Do Not Lose Heart

Genesis 3:8-15; Psalm 130; 2 Corinthians 4:13-5:1; Mark 3:20-35

Today’s story from the Gospel is in the form of a sort of “story sandwich,” with Mark beginning a story, then switching to a different story, then going back and finishing the first story. In this particular case the structure is a little more complex than that and is something called a “chiasm,” but “story sandwich” will do for now.

In this case, the “filling” in the sandwich has to do with the scribes claiming that Jesus is using the power of Satan to cast out demons.

And the “bread” of the sandwich has to do with Jesus and his relationship with his family. In the first verse, they want to take him away because they think he’s lost his mind. In the final verses, Jesus seems to reject them in favor of those who do God’s will.

We don’t often think about Jesus having issues with his family, but it seems like he did. There must have been some reconciliation later – Jesus’ brother James, for instance, became an important figure in the early church, the leader of the church in Jerusalem. But in the short term they had some trouble understanding what was going on. Why was Jesus doing these things? Where did he get these weird ideas? Why couldn’t he come home and behave like a good boy?

We know that Jesus cared for people with families. He comforted the disciples who had left their families to follow him. So we know this situation must have been difficult and painful.

Everybody has family problems. Even Jesus.

Paul had family problems too. Paul regarded the church in Corinth, a church he founded, as his family. His second letter to that church is a very complex composition, so complex that scholars have trouble deciding if our text was made up of fragments of several letters or if it all is of one piece. But it is obvious Paul is writing to the Corinthians out of deep sorrow, deep PAIN, for the way things have been going.

You see, other teachers have come in, claiming that Paul was not an apostle, and that he did not carry the true Gospel. Paul has been put in the position of having to defend his apostleship to a church that he founded. To people to whom he had brought the good news.

Paul is not deterred. In this wild letter he goes from angry to pleading to earnestly trying to convince. Read through it sometime. Paul is desperately trying to convince these people. And he is suffering.

But Paul is not deterred, because of his faith in the message he has proclaimed.

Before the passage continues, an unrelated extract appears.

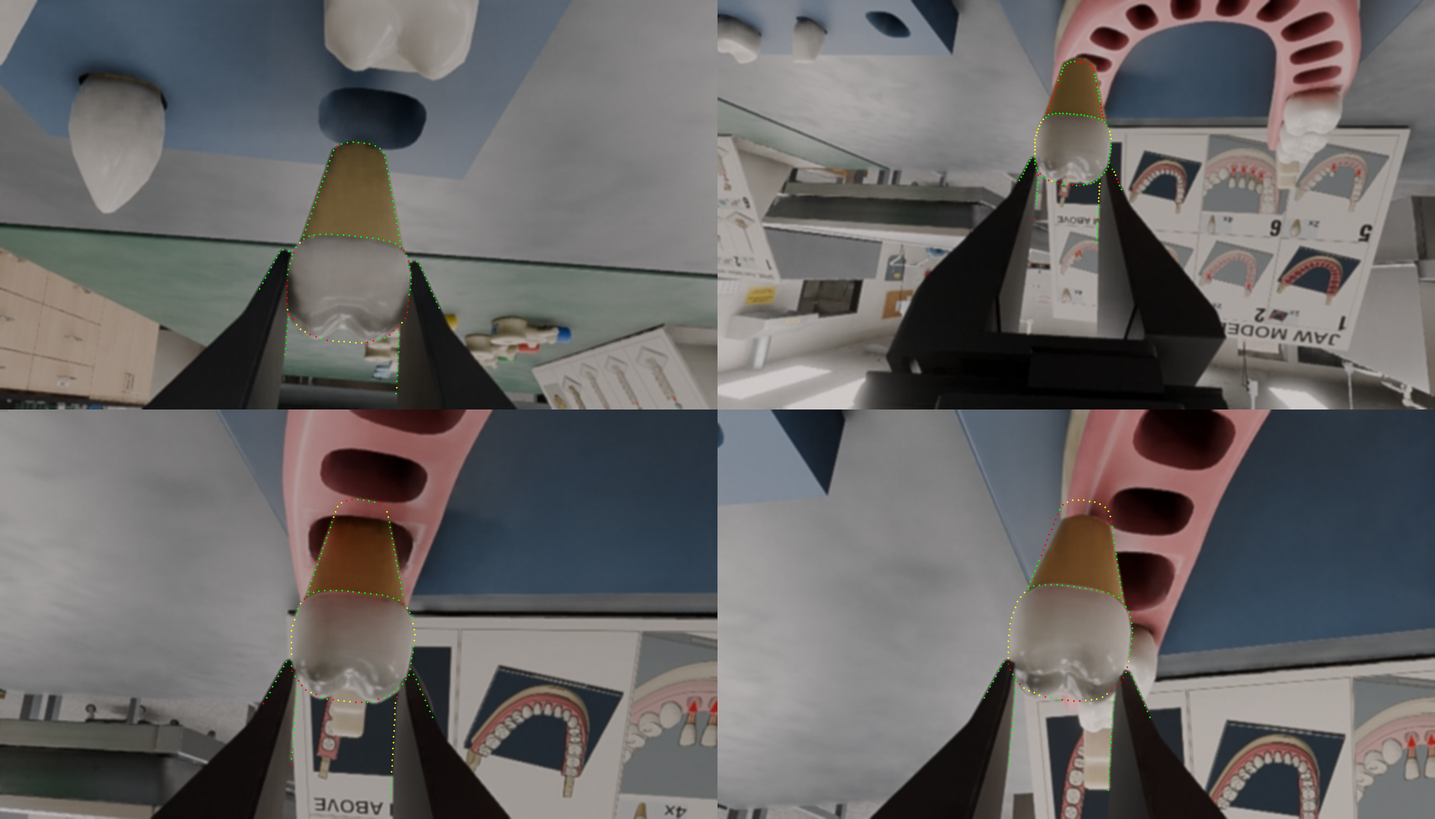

As he tells the Christians in Corinth, everything is for their sake, so that God’s grace make extend to more and more people. And even though we know our physical bodies — our earthly homes — won’t last, we know that we have an eternal home with Christ waiting for us.

And so Paul writes the phrase that stuck with me after reading these passages: “So we do not lose heart.”

Do not lose heart.

Jesus did not lose heart when his family thought he was insane, he did not lose heart.

Paul did not lose heart when a church he founded turn against him.

Christians throughout the ages have not lost heart even when threatened with persecution and death.

Holy Cross has been through some tough times. I can remember weeks when we had to choose which bills to pay. But we still did not lose heart.

Guess what? We will have tough times again. But we should not lose heart.

Do not lose heart.

Even when those may close to us seem to turn against us, we do not lose heart.

Even when things seem impossible, we do not lose heart.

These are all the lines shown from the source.